A polícia indiana apresentou acusações de conspiração contra o karmapa (líder espiritual da ordem Karma Kagyu) Ogyen Trinley Dorje, a terceira maior autoridade tibetana no exílio, após a descoberta de US$ 1,3 milhão em seu mosteiro em janeiro, informou nesta quinta-feira (8) uma fonte das forças de segurança.
A superintendente Sumedha Diwedi argumentou que o “karmapa” sabia de todos os detalhes sobre o dinheiro que foi encontrado, visto que é responsável pelo templo, situado nos arredores da localidade de Dharamsala, no norte da Índia.

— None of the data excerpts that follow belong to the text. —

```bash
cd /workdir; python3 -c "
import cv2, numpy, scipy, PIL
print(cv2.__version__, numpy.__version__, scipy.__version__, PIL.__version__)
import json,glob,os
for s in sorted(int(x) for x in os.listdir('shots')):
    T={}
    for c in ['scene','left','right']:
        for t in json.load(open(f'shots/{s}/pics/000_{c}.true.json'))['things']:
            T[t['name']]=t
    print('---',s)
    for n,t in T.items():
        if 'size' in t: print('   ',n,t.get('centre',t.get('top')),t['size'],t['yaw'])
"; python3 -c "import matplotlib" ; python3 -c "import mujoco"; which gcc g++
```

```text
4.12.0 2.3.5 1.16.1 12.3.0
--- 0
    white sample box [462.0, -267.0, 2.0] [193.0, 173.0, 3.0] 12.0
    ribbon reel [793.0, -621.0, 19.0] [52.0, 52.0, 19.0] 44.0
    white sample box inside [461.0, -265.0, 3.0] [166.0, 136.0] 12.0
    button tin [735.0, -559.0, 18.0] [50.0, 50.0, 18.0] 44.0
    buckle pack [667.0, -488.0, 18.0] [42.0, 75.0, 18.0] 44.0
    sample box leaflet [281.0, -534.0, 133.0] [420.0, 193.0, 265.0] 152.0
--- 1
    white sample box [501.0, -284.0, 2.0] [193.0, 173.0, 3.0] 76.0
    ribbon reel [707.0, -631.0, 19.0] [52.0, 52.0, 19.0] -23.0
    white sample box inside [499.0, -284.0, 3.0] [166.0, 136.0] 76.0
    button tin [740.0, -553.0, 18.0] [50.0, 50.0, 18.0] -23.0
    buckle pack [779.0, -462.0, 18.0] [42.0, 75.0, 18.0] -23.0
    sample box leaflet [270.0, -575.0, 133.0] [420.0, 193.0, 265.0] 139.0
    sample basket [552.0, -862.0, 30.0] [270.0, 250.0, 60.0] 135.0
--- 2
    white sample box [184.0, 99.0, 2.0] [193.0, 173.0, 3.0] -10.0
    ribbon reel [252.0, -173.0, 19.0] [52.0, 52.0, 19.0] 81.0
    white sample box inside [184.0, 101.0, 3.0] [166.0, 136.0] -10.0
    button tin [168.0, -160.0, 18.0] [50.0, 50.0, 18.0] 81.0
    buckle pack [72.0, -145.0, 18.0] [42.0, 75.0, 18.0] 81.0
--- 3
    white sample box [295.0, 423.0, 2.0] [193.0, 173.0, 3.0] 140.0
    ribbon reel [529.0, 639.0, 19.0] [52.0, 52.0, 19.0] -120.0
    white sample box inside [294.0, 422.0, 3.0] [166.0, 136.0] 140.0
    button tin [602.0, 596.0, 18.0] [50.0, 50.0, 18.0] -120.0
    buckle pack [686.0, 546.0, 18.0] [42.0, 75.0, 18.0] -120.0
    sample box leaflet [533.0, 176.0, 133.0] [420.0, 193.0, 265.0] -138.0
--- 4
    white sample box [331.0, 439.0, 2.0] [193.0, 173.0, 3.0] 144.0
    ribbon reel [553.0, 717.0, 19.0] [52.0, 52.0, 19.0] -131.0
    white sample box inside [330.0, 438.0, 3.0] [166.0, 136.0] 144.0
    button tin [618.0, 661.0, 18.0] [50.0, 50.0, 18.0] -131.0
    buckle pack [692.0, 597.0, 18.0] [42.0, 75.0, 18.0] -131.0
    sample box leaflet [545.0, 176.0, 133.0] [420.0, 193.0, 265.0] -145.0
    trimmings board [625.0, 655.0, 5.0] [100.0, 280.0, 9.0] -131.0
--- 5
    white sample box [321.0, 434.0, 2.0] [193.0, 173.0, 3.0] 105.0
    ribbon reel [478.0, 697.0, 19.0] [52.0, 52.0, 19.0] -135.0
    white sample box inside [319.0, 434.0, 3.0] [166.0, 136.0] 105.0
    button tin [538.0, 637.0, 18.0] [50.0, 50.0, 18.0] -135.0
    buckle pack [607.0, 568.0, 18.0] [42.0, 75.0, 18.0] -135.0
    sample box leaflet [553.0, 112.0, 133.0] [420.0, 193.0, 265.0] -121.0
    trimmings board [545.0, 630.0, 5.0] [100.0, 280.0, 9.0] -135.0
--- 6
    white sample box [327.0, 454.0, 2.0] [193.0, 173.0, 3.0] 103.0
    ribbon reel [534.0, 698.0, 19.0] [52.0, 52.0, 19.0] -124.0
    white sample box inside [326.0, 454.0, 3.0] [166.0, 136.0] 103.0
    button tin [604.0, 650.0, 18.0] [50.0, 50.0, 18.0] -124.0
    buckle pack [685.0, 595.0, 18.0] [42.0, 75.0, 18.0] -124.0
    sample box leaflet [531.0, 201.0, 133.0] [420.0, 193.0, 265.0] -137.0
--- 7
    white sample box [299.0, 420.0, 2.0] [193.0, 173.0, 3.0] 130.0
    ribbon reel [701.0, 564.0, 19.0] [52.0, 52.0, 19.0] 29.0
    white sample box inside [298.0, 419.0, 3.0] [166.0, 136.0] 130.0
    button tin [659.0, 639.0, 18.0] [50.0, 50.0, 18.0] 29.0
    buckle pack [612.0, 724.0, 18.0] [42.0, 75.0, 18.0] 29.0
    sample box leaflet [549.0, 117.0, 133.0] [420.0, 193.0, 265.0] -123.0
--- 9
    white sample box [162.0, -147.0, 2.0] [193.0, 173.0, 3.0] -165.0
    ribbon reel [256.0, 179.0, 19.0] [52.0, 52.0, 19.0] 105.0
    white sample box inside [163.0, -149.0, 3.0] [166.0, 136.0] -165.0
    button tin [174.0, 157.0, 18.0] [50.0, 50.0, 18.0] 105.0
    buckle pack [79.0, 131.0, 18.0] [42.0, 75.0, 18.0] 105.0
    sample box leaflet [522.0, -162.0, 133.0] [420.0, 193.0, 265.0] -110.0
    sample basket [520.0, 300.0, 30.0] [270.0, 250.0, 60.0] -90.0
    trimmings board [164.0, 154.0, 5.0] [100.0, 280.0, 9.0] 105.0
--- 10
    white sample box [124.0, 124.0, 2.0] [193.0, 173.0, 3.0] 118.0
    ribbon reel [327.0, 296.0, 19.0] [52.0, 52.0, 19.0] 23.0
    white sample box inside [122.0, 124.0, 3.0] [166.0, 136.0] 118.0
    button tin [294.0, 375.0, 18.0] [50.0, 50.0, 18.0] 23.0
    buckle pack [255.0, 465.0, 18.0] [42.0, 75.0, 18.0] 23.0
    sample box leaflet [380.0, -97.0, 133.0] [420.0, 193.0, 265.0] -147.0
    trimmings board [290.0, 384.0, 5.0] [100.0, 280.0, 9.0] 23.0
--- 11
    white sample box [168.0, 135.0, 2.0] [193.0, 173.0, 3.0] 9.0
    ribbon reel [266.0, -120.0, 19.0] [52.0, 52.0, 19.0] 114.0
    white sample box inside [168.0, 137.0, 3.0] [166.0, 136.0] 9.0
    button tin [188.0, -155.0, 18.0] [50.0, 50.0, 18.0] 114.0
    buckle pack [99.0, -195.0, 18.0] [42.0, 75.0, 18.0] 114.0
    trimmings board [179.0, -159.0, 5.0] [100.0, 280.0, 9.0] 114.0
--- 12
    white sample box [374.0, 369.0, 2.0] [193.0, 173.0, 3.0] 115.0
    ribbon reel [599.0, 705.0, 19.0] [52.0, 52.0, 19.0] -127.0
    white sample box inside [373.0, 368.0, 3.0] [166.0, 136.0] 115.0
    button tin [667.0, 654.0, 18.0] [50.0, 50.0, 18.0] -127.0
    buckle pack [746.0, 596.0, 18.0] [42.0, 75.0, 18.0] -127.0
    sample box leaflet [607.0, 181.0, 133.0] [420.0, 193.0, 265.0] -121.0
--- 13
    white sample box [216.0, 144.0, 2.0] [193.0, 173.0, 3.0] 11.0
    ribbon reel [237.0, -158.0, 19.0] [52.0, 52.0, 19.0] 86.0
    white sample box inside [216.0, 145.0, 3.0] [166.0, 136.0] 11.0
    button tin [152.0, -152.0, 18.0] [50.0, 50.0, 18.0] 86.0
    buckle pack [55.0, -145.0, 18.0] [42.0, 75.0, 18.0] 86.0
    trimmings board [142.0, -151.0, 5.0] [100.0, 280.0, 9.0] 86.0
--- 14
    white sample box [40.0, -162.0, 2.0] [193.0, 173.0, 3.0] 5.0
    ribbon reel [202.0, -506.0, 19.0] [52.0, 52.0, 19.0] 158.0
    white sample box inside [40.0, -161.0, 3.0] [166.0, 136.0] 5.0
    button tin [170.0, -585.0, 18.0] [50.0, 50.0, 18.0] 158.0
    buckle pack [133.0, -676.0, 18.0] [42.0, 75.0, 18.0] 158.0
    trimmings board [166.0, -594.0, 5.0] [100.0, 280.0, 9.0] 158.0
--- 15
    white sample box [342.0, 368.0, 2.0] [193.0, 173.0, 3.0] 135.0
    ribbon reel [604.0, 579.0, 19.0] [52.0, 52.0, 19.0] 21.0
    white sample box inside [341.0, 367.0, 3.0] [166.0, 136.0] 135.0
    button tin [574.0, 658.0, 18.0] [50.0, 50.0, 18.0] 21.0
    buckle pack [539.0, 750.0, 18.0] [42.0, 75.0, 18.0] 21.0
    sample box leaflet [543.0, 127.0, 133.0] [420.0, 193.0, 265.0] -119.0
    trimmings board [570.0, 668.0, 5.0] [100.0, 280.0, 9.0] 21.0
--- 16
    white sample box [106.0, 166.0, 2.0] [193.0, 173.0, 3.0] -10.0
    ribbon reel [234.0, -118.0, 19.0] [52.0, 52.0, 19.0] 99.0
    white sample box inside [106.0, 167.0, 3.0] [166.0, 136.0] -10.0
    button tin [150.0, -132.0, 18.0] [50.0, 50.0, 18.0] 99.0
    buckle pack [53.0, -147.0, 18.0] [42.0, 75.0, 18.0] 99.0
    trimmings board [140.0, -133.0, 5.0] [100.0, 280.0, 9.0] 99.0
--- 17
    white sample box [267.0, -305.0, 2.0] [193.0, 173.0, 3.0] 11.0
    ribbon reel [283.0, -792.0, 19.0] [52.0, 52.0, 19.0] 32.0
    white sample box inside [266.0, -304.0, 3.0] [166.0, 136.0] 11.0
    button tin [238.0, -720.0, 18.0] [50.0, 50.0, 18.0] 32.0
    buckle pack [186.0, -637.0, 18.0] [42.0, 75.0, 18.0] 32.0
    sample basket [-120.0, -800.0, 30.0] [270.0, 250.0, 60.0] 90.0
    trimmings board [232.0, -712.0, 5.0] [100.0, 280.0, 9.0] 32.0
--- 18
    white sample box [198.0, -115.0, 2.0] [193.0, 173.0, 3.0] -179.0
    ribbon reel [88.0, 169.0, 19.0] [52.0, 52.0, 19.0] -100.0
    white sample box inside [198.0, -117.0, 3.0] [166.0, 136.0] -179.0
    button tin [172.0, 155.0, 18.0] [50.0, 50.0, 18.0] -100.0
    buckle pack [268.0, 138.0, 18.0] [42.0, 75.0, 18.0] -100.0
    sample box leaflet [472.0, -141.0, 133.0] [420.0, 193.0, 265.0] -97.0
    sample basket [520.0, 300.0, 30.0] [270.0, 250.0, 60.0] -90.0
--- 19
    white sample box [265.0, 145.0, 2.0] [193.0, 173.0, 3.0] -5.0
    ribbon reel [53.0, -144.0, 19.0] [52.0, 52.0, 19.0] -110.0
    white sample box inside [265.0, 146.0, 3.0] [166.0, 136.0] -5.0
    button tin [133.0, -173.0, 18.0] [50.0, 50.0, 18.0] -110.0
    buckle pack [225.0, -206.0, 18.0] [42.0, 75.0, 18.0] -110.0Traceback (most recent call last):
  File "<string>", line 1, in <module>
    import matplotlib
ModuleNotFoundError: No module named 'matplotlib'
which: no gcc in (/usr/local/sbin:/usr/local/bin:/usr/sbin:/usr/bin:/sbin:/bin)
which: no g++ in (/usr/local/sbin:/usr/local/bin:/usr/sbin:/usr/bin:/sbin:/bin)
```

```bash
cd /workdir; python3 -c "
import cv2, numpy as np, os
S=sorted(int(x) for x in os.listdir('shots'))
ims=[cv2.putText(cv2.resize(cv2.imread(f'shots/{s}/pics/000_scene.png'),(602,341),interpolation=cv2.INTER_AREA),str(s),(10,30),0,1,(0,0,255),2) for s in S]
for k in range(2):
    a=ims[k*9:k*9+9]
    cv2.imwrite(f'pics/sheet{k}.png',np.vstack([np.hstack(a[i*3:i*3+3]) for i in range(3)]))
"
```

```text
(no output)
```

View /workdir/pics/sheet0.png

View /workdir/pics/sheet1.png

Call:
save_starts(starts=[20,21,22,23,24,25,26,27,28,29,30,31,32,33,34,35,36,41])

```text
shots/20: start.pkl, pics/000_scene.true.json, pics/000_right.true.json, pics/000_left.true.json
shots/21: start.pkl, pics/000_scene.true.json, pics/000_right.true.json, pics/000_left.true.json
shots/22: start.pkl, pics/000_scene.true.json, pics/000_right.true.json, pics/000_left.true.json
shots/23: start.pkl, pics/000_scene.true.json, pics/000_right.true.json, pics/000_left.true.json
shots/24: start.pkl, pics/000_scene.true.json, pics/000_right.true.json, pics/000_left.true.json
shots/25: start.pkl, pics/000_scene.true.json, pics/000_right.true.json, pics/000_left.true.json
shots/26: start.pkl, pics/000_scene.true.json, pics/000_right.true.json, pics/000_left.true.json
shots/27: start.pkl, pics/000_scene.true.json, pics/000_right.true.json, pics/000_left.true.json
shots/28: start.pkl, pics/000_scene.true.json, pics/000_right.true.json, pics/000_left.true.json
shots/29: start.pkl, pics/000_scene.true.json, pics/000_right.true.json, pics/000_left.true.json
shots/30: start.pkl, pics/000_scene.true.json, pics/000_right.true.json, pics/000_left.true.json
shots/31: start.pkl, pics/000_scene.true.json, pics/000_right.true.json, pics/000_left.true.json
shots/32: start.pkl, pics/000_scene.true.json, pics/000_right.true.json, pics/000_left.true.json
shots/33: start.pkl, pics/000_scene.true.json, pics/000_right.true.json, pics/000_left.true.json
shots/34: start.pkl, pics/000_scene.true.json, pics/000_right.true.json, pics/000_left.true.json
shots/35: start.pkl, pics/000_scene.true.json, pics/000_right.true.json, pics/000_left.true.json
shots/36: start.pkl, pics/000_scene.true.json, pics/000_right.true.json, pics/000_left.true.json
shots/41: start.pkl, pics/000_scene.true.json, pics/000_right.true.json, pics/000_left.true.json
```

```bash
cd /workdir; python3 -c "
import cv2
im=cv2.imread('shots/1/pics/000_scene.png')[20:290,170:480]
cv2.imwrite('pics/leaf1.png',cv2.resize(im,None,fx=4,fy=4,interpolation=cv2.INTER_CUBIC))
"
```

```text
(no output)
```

Além de Ogyen Trinley Dorje, a polícia apresentou nesta quinta-feira acusações contra outras nove pessoas, incluindo um ajudante do monge. O tribunal deve agora decidir se considera o caso procedente.
Pessoas próximas ao líder espiritual argumentam que o dinheiro foi coletado por meio de doações feitas por seguidores, segundo a imprensa local.
O karmapa foi preso em janeiro com uma elevada soma de dinheiro e posteriormente a polícia encontrou cerca de 70 milhões de rúpias (US$ 1,3 milhão) em 20 moedas diferentes em buscas realizadas no seu mosteiro.
De acordo com as investigações, o dinheiro encontrado ia ser utilizado supostamente para comprar terrenos em nome dos funcionários do local.
Ogyen Trinley Dorje, líder da ordem Karma Kagyu, uma das quatro ramificações do budismo, fugiu de Tibete há 11 anos e foi visto com receio por parte da comunidade budista e dos serviços secretos indianos desde que se exilou, devido aos seus supostos contatos com a China para ajudar Pequim a controlar os mosteiros budistas do norte da Índia.
Em Dharamsala vivem milhares de refugiados tibetanos, incluindo o próprio dalai lama, principal líder espiritual do budismo.